Data-Driven Prediction of Chaotic Transition in Periapsis Poincaré Maps
Shanshan Pan, Taiki Urashi, Mai Bando, Yasuhiro Yoshimura, Hongru Chen, Toshiya Hanada
Abstract
Chaotic trajectories in multi-body dynamical systems play a crucial role in designing low-energy trajectories in astrodynamics. However, predicting these trajectories is inherently difficult, as small errors in initial conditions can grow exponentially, making long-term predictions unreliable.

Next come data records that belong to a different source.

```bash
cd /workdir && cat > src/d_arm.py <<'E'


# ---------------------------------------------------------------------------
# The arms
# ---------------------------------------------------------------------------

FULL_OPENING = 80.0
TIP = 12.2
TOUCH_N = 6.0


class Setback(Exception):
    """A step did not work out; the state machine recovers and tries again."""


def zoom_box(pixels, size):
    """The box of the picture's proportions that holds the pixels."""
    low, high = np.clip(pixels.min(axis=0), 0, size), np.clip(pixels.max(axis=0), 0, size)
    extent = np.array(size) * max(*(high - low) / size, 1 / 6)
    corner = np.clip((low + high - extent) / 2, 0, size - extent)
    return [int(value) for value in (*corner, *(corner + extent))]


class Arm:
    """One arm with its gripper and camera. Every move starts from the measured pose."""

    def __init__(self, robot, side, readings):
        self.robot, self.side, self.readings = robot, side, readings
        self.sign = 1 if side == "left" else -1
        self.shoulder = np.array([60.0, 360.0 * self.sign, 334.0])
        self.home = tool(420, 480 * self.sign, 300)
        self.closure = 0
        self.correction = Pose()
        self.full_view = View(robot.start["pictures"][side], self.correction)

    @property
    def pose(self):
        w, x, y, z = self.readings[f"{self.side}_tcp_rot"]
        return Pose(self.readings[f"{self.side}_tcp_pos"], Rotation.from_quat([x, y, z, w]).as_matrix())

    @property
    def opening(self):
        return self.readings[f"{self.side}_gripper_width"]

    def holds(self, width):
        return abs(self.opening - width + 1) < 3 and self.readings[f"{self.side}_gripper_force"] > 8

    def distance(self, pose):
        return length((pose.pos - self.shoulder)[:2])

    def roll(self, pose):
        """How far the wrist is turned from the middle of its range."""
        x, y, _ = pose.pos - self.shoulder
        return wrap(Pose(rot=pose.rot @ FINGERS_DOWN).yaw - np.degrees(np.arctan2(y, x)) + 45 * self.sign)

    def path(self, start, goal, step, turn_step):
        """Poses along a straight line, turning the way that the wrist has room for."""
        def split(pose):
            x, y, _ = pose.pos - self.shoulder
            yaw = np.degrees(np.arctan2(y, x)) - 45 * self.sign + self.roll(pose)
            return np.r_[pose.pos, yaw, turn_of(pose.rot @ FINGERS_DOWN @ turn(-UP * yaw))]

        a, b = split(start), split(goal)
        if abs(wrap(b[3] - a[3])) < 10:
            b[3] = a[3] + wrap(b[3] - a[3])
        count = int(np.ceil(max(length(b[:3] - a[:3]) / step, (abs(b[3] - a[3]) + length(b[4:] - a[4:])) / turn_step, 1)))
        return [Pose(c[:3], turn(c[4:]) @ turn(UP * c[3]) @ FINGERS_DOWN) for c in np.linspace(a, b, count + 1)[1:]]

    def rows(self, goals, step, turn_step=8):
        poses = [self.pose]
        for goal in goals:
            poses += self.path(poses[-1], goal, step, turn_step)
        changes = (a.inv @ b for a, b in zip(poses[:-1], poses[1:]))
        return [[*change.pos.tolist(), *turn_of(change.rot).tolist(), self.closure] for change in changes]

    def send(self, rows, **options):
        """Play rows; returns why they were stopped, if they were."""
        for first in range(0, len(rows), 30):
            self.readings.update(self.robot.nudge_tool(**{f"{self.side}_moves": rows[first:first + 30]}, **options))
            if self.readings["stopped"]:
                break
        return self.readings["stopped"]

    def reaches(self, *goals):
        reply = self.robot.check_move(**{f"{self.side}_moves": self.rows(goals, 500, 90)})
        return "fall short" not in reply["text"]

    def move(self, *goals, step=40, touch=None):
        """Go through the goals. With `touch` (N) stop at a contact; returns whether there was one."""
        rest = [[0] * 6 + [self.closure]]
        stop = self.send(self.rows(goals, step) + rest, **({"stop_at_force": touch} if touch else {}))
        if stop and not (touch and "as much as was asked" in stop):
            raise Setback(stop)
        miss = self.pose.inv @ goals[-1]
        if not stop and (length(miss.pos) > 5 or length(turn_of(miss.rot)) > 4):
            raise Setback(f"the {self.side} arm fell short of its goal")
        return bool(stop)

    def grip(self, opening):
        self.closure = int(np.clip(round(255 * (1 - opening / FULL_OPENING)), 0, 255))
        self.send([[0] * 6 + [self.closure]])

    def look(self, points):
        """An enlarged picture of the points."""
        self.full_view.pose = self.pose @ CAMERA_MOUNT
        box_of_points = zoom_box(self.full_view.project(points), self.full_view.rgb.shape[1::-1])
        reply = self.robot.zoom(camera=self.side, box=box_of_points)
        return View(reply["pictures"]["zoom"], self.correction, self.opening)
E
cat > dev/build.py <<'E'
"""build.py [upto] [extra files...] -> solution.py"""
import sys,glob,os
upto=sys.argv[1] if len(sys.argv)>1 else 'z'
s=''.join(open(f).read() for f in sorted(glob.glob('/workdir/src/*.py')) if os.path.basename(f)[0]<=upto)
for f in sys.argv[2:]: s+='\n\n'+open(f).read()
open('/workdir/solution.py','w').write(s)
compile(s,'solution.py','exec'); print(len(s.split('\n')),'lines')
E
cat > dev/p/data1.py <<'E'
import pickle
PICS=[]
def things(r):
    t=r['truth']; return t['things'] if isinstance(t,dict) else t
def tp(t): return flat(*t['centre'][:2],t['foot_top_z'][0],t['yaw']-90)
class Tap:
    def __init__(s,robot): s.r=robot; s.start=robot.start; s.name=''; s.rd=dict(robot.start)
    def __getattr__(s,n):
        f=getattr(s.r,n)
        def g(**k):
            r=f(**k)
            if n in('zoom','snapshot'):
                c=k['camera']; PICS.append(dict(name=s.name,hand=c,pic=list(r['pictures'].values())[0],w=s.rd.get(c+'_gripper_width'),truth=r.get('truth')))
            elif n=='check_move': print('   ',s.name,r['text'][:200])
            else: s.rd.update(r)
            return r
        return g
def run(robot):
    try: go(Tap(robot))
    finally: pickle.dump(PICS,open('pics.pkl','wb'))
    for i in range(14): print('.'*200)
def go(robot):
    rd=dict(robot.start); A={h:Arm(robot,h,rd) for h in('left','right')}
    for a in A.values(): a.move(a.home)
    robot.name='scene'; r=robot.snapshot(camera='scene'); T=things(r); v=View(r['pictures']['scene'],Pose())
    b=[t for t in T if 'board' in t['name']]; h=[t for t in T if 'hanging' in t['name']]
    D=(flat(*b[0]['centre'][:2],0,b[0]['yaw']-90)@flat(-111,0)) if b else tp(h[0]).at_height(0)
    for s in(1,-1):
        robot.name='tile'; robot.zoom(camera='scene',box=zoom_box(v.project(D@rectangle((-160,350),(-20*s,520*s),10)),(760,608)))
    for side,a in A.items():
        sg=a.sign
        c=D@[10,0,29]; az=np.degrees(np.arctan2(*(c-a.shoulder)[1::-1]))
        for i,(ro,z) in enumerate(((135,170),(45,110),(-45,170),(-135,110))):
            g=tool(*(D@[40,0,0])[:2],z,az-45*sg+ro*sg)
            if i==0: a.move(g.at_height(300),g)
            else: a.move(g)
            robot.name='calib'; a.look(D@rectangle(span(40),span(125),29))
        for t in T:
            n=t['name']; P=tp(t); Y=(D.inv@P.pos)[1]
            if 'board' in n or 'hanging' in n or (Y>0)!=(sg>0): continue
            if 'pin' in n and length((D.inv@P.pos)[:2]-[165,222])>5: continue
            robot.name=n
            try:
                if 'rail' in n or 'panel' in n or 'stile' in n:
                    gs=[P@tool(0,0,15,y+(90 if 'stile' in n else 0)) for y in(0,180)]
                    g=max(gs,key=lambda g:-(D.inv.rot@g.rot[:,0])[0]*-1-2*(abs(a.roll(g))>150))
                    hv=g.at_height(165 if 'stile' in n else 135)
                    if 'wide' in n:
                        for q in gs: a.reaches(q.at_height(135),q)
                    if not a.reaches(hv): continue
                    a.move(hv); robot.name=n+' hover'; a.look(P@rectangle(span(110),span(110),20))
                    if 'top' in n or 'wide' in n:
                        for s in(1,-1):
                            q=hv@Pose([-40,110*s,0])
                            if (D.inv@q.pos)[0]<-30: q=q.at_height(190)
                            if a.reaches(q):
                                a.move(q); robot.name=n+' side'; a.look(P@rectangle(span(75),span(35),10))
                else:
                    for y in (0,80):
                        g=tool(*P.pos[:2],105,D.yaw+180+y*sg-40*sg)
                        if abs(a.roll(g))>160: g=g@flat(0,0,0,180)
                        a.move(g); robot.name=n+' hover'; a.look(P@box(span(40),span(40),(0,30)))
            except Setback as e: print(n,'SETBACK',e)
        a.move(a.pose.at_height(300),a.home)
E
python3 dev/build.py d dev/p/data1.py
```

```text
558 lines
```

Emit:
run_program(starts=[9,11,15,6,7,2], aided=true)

This study introduces a novel methodology using Dynamic Mode Decomposition (DMD) to predict chaotic transitions in the periapsis Poincaré map of the circular restricted three-body problem (CRTBP). Unlike standard DMD approaches that model continuous equations of motion, the proposed method approximates deformations in a low-dimensional Poincaré map, enabling trajectory prediction and revealing transition structures. Two approaches are developed: the Local Deformation Map-based DMD (LDMD) and the Global Deformation Map-based DMD (GDMD). LDMD constructs discrete maps to track local deformations of periapsis sets, while GDMD captures global deformations using widely distributed data. A key advantage of this framework is that it approximates nonlinear chaotic transport using a linear operator, which enables fast prediction of periapsis evolution via matrix powers and direct access to geometric structures. To validate the proposed method, the deformation map is applied to design ballistic transfer trajectories to the Moon using a targeting strategy, demonstrating its practical relevance in astrodynamics. This work highlights the potential of data-driven modeling to bridge chaotic dynamics with systematic trajectory design.